Application Number | 20030198294 10/131704 |
Document ID | / |
Family ID | 29215590 |
Filed Date | 2003-10-23 |
United States Patent
Application |
20030198294 |
Kind Code |
A1 |
Zaccarin, Andre |
October 23, 2003 |
Methods and apparatuses for selecting encoding options based on
decoding energy requirements
Abstract
A method for determining how data will be encoded based upon
decoding energy requirements. For one embodiment, a block of data
may be encoded using various sets of encoding parameters to achieve
a desired performance function. The energy required to decode the
data block is evaluated for encoding with each set of encoding
parameters. The set of encoding parameters that minimizes decoding
energy consumption while satisfying the desired performance
function is selected. In alternative embodiments, the performance
function is comprised of one or more variables including decoding
energy requirements and the set of encoding parameters is selected
to maximize the performance function. For one embodiment the
encoded data may be decoded to measure the energy required for
decoding. In an embodiment, energy-consumption models may be
created to evaluate decoding energy requirements for each encoding
option.
Inventors: |
Zaccarin, Andre; (Quebec
City, CA) |
Correspondence
Address: |
Thomas A. Van Zandt
Blakely, Sokoloff, Taylor & Zafman LLP
Seventh Floor
12400 Wilshire Boulevard
Los Angeles
CA
90025-1030
US
|
Family ID: |
29215590 |
Appl. No.: |
10/131704 |
Filed: |
April 23, 2002 |
Current U.S.
Class: |
375/240.16 ;
375/240.29; 375/E7.128; 375/E7.136; 375/E7.139; 375/E7.153;
375/E7.168; 375/E7.181; 375/E7.211 |
Current CPC
Class: |
H04N 19/124 20141101;
H04N 19/156 20141101; H04N 19/19 20141101; H04N 19/119 20141101;
H04N 19/172 20141101; H04N 19/61 20141101; H04N 19/147
20141101 |
Class at
Publication: |
375/240.16 ;
375/240.29 |
International
Class: |
H04N 007/12 |
Claims
What is claimed is:
1. A method comprising: determining a plurality of encoding options
for encoding data; evaluating a decoding energy corresponding to
each encoding option; and selecting an encoding option based upon
the corresponding decoding energy.
2. The method of claim 1, wherein the plurality of encoding options
are determined such that each encoding option satisfies a specified
performance function.
3. The method of claim 2, wherein selecting an encoding option
based upon the corresponding decoding energy further comprises
selecting an encoding option such that the corresponding decoding
energy is minimized.
4. The method of claim 3, wherein the data is encoded to achieve
data compression.
5. The method of claim 4, wherein the performance function includes
a bit rate and a distortion level as variables.

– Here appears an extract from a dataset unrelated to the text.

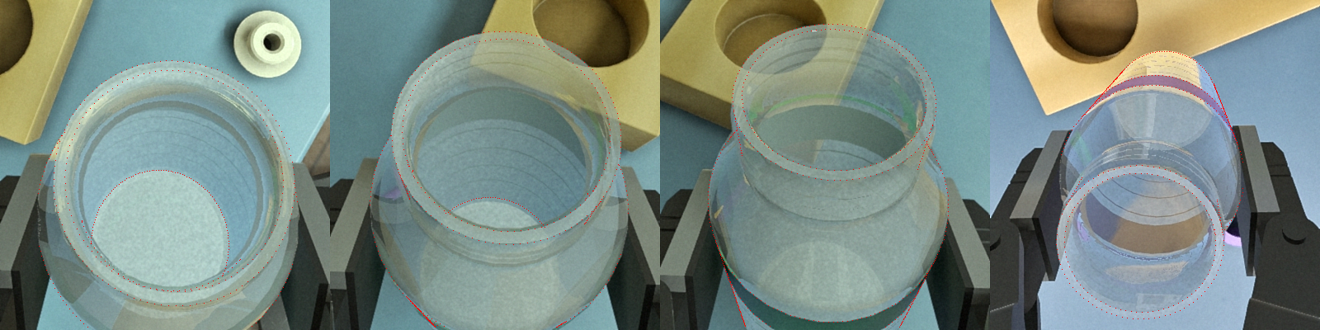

6. The method of claim 5, wherein the plurality of encoding options
include at least one encoding option selected from the group
consisting of use of motion compensation, number of motion vectors,
use of in-loop filtering, and methods for coefficient
prediction.
7. The method of claim 6, wherein at least one encoding option
comprises one or more encoding parameters.
8. The method of claim 7, wherein evaluating a decoding energy
corresponding to each encoding option further comprises:
determining a number of coded coefficients and a number of memory
operations required to decode an encoded data for each encoding
option.
9. A method comprising: determining a plurality of encoding options
for encoding data; specifying a performance function, the
performance function including a decoding energy requirement as a
variable; and selecting an encoding option such that the
performance function is maximized.
10. The method of claim 9, wherein the data is encoded to achieve
data compression.
11. The method of claim 10, wherein the performance function
includes a bit rate and a distortion level as variables.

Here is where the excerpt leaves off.